If looking to do food plots, get a good paperback book or two on growing food plots. I have one by Ed Spinnazola from Michigan that is very good, because it discusses using hand tools and small plots (no till methods), quad runners and then actual farm equipment. A couple of things to consider, depending on where you're at and climate. First, if you're in need of keeping deer in the area, a larger plot is what you'll need because a small hunting size plot will get grazed over in a week. Two items that hold deer even after snow is sugar beets(hard to grow-need the right soil) and brassica's. Brassica's don't attract deer until the first frost turns the leaves sweet with starch. They'll eat it until it's gone even in snow. Make sure you're getting soil tests and fertilize according to the recommendations of the seed store (the soil test should include what your preferred seed(s) is to plant and they will recommend application amounts of fertilizer and lime. More is not better on seed or fertilizer.
As far as natural food and late season hunting, sometimes it requires boot work. One year we got some early December, light/fluffy snow of about a foot. My normal areas and travel had no deer. I took a many mile hike and found the deer were bedding in a block of thick pines that was about 1/4 mile from a hillside that had beech trees. Beechnuts don't occur every year, but when they do, they're a preferred source. When I walked up on the hillside (which typically doesn't have deer in the fall if no nuts because there's no undergrowth for cover with all the mature trees) it was like a barnyard. Everything was pawed up in a foot of snow. As I said, this doesn't happen every year, so some investigation is in order.
Finally, my best winter spots have good access to them and there's only a few spots I hunt on the family farm in the winter. Deer like to move as little as possible in the cold and when there's a foot to foot and a half of snow. We have a couple of apple orchards that are close to cedar/swamp bedding areas. No more than 200-300 yards. On the trails leading to and from I've got a couple corridors that I can use to sneak in and out of the travel area. You can't be on the food source and you can't be too close to the bedding because you'll spook them coming in or leaving and then they're even more nocturnal. I use ground blinds more in this time frame as well. I can slip out a lot quicker if I'm exiting a ground blind then I can lowering my bow to the ground and climbing down a tree and make much less noise doing so. Deer are super spooking in my neck of the woods right after gun season and with no foliage on the trees and still air of a winter night, sounds are magnified immensely. Also, being on the ground in a popup blind or in a blow down with some wind break is a whole lot warmer than being up in a bare tree with any amount of wind.
Here is one blind that was put into place in early November right at the end of a swale that leads to an apple orchard. I didn't hunt until one month later but it's on an annual exit route when snow flies.

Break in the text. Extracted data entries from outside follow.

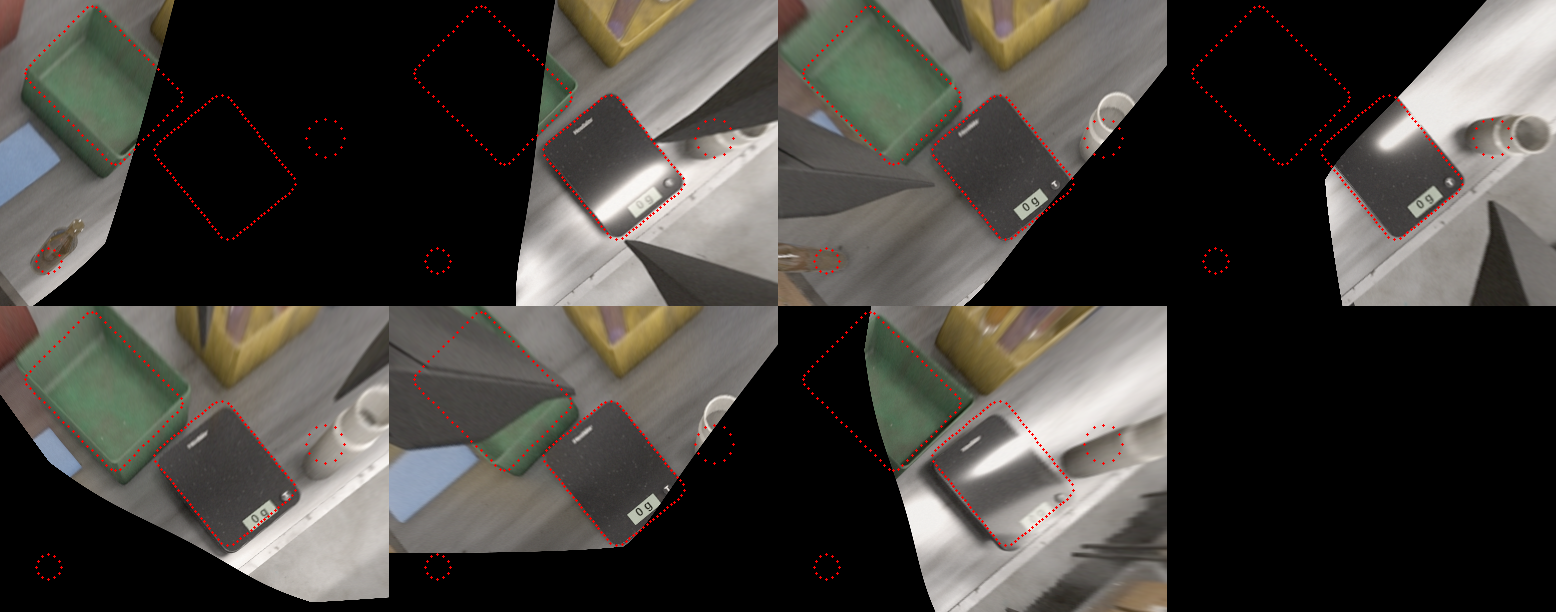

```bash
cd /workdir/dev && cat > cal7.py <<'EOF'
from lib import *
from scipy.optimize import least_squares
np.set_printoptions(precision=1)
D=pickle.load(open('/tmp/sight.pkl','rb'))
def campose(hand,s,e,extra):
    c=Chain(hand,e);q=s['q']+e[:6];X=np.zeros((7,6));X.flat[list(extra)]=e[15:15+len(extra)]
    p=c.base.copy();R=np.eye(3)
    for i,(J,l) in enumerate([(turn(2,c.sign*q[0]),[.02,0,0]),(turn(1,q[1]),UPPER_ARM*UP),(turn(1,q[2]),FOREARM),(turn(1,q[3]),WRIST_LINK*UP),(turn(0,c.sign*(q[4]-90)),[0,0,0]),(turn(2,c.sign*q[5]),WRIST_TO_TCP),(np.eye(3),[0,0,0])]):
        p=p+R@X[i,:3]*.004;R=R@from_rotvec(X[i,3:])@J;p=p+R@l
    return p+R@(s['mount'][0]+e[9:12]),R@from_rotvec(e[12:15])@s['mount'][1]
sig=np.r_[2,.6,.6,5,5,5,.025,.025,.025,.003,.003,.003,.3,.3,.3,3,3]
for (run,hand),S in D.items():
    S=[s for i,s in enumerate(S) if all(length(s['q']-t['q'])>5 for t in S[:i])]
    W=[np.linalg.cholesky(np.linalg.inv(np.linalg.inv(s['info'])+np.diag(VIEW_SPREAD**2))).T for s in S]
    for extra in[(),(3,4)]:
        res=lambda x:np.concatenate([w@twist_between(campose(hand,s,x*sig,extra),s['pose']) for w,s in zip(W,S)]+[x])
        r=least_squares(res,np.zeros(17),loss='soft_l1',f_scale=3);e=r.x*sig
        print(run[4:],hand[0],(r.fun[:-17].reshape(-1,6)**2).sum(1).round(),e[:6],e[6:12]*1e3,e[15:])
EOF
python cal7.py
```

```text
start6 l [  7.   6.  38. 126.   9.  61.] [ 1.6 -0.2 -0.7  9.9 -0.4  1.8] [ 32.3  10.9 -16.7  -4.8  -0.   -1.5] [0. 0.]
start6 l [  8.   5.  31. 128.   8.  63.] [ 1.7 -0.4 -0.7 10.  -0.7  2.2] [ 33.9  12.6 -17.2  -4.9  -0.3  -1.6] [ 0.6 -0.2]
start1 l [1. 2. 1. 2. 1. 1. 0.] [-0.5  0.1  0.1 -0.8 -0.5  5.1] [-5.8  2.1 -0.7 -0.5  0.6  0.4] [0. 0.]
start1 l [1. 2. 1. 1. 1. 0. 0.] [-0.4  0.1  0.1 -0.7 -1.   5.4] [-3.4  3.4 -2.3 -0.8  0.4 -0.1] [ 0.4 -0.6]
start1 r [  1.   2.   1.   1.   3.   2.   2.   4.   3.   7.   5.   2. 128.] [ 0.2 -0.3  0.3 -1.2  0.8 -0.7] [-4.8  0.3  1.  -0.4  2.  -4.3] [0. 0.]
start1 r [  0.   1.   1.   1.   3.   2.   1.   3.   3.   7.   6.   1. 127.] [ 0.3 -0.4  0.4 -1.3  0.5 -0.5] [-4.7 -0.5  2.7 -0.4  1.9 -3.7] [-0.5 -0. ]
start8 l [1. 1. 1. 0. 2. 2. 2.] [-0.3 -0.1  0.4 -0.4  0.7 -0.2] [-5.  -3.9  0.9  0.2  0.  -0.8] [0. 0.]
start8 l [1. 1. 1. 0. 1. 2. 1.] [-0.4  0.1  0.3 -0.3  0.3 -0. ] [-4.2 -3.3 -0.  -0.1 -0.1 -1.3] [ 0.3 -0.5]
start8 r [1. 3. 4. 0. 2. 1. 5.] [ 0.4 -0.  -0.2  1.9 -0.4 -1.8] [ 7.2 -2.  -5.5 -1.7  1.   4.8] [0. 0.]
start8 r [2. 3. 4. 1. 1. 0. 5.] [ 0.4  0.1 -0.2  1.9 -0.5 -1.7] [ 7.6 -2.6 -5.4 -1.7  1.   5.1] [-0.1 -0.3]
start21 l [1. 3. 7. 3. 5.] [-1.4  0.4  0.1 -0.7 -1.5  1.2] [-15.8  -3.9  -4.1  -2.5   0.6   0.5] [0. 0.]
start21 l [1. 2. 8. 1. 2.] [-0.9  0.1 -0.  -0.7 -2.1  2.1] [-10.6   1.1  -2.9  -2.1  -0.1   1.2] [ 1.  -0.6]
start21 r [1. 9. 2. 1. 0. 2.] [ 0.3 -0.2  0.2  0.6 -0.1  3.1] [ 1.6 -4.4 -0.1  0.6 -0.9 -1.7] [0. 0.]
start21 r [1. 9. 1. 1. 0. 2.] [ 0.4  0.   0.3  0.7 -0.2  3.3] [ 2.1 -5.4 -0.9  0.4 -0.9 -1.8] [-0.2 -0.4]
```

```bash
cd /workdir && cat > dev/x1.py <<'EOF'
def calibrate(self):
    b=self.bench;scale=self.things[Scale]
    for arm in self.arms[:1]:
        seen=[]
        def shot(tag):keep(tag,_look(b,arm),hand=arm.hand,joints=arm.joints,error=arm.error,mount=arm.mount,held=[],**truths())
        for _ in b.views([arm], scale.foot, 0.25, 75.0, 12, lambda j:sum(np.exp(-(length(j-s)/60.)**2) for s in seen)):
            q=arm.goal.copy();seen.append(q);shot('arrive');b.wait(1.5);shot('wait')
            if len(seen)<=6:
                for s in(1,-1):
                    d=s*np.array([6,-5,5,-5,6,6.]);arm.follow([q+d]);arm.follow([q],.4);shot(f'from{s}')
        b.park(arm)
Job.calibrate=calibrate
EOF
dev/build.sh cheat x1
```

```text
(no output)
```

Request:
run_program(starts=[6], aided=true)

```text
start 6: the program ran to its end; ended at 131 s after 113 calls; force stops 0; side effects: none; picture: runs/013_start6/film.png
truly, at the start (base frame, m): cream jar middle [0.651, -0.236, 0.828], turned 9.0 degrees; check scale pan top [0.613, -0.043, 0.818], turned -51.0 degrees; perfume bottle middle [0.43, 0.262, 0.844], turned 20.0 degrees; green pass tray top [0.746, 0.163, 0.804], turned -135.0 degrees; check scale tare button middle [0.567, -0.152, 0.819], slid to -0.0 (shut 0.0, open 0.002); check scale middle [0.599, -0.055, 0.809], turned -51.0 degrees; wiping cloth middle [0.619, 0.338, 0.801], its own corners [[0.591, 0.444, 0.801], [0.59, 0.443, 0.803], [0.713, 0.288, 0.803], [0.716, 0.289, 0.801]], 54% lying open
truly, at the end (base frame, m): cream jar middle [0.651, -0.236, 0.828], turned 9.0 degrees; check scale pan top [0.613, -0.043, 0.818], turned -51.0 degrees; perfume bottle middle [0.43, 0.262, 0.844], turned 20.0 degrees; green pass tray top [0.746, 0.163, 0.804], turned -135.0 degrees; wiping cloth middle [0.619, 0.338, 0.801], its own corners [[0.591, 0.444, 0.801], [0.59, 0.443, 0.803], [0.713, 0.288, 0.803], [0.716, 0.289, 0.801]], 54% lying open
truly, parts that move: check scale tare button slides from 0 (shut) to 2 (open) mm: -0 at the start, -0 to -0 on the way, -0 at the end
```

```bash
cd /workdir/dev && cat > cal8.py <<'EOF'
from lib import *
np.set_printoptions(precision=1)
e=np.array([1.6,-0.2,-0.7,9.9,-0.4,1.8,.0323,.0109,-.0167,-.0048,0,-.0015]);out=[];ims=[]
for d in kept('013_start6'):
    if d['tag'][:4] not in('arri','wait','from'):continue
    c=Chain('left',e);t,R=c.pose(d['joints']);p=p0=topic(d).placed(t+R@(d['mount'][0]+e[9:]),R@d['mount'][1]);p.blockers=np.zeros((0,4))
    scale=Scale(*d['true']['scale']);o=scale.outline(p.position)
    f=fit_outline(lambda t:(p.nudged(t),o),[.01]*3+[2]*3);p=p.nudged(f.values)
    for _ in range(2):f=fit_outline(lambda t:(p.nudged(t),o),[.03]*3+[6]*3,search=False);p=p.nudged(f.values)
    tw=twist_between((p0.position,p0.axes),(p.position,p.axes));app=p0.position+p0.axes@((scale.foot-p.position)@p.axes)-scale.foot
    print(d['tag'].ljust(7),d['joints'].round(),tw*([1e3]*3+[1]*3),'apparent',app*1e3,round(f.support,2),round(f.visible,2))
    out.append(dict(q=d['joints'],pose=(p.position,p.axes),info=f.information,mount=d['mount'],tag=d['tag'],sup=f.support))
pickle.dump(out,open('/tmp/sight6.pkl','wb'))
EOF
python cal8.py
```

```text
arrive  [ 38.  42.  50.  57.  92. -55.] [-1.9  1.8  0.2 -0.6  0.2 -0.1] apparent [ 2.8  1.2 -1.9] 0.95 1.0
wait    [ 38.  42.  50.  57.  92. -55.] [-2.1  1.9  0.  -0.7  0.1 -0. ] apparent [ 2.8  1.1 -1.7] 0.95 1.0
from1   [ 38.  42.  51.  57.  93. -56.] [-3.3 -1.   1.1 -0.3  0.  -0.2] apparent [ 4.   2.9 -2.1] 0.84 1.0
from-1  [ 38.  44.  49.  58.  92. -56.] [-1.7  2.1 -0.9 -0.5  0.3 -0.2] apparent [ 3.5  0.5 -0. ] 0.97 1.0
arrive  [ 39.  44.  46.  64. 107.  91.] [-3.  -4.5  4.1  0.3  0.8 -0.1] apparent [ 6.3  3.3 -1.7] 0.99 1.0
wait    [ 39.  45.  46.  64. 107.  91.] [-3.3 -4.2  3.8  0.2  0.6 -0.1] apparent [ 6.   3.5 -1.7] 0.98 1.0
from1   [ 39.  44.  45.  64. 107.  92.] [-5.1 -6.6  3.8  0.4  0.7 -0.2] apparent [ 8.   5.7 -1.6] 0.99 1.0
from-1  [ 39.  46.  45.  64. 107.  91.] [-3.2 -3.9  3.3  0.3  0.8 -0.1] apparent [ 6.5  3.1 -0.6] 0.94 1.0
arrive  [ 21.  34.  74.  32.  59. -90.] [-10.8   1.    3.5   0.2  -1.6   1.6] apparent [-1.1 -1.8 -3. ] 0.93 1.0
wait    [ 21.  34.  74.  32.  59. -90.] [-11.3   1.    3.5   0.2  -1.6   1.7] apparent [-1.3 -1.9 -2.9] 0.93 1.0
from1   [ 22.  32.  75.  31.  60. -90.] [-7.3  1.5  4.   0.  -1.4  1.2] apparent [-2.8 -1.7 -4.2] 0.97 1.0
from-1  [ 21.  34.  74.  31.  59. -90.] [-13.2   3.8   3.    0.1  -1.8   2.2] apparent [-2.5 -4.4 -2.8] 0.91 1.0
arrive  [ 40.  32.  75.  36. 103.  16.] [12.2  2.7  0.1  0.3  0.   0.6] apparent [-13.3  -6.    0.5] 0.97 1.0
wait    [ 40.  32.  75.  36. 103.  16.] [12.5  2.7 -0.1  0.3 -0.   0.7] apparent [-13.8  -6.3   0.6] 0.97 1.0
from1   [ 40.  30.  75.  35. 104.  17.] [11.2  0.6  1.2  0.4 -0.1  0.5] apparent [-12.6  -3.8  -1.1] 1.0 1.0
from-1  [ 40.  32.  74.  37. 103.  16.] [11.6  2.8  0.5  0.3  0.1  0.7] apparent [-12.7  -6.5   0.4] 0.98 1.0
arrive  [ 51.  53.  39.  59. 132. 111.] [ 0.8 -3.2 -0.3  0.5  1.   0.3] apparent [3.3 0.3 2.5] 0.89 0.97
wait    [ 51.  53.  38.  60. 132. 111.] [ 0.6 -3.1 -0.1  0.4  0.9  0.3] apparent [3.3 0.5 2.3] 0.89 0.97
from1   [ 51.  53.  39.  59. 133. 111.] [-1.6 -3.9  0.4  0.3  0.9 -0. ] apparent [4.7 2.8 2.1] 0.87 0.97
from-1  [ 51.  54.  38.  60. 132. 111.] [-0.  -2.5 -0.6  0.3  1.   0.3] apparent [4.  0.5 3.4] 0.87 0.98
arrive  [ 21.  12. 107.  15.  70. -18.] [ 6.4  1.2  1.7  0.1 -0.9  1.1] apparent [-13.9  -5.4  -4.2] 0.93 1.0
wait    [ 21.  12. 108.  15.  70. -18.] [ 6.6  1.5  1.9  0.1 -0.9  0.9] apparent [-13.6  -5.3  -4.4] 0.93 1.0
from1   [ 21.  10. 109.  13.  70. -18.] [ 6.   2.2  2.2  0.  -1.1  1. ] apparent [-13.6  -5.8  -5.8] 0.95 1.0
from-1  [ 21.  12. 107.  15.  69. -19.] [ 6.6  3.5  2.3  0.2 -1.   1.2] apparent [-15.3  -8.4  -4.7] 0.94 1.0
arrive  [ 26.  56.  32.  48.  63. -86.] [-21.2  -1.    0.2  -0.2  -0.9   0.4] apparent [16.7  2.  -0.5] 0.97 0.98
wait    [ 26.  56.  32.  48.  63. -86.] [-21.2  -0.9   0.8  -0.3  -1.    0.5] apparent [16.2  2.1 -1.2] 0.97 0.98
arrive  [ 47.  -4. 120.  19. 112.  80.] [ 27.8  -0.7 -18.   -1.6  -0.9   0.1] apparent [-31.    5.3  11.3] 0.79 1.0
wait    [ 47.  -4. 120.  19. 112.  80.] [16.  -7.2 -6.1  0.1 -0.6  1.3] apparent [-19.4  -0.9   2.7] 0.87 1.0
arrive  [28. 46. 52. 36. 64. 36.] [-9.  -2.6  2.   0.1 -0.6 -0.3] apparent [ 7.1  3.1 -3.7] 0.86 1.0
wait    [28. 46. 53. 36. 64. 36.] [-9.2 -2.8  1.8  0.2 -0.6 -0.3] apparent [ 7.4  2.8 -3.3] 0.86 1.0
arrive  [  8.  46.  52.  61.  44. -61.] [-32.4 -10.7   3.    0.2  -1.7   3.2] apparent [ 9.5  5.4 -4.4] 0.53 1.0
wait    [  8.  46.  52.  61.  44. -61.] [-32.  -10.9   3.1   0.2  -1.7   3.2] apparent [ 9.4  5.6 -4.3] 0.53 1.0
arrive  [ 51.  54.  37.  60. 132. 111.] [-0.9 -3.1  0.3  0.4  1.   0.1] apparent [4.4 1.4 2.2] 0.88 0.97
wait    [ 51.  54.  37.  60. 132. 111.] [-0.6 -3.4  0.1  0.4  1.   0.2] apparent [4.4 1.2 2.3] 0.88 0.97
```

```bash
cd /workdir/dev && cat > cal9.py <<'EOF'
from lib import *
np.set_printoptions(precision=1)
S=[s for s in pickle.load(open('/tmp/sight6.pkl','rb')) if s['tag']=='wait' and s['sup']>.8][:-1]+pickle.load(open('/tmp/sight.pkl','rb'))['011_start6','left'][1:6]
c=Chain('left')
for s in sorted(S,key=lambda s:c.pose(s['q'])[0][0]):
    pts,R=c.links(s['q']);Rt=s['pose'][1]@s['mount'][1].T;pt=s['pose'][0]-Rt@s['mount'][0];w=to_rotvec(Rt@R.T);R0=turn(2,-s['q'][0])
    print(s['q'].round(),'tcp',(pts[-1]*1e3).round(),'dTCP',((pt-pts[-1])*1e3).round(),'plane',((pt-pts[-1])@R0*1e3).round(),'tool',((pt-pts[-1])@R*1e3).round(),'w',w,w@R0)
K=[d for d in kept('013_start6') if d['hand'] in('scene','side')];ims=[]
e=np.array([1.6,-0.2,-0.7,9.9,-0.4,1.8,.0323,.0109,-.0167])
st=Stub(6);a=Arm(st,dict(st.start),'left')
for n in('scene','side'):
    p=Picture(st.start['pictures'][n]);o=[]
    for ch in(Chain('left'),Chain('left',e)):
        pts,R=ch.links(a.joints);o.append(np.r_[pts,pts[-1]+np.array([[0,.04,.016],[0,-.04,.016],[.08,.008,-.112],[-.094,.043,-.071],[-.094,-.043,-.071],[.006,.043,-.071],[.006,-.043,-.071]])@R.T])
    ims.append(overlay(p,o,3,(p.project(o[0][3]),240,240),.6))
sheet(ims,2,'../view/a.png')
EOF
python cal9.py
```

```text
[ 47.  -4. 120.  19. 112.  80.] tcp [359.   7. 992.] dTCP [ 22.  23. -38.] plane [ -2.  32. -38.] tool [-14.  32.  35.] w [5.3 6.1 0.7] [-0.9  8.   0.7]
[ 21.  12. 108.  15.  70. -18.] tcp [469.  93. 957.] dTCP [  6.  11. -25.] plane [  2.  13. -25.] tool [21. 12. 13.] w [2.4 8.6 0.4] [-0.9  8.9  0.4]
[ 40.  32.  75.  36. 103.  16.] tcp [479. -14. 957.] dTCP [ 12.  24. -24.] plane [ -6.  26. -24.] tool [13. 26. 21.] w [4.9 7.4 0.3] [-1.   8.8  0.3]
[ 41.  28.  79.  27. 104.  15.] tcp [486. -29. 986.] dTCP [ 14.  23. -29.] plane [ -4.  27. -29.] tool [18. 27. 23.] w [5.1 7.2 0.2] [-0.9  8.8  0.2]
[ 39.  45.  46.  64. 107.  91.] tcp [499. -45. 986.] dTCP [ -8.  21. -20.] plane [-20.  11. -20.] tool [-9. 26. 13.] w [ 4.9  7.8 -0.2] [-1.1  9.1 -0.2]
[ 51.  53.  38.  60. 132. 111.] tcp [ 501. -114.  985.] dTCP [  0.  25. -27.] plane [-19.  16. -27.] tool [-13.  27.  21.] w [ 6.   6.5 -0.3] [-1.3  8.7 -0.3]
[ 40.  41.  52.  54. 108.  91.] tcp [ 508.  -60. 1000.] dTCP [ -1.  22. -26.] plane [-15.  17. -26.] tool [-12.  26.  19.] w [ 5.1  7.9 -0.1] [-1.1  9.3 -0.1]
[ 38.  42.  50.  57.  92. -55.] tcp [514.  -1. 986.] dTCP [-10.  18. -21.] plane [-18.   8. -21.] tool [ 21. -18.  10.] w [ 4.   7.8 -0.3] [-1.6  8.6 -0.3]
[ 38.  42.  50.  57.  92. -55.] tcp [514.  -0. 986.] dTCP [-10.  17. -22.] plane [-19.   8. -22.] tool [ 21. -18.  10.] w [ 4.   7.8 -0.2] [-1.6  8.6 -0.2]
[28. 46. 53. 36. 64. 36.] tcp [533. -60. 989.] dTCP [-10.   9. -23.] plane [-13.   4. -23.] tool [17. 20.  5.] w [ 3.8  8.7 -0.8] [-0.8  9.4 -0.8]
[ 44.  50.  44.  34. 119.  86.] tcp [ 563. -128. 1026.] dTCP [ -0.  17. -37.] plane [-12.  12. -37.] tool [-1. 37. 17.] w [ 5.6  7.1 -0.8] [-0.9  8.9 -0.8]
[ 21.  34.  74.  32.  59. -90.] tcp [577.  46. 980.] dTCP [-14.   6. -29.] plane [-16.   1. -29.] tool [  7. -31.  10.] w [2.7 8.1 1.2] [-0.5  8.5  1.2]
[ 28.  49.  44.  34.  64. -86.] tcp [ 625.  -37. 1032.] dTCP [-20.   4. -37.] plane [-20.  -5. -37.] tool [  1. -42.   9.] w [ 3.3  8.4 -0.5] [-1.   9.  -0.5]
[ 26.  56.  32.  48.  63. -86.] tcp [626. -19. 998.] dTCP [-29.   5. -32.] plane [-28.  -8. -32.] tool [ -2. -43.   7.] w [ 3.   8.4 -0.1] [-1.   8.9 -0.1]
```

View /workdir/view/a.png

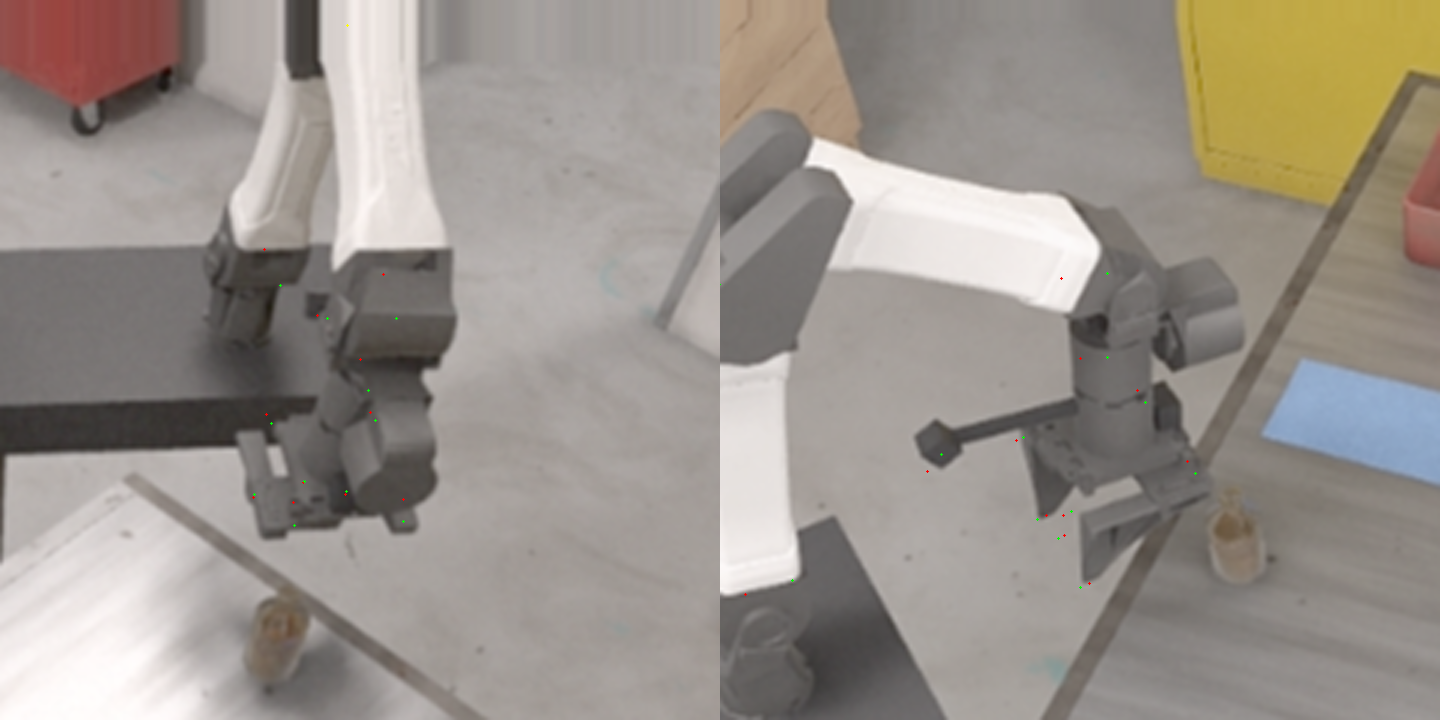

Here's some deer in the evening in a transition zone. The beginning of a long narrow apple orchard is about 50 yards from here and wraps around a hill out of sight for a quarter mile. I can drop down out of an orchard plateau that's out of sight so my entry and exit only has about 50 yards of travel where I could alert deer visibly.
Here's my daughter walking out with me from the spot with the deer are on the camera. This is above the area where the deer are at and out of site. They don't venture up into this orchard because their is no food there in the winter.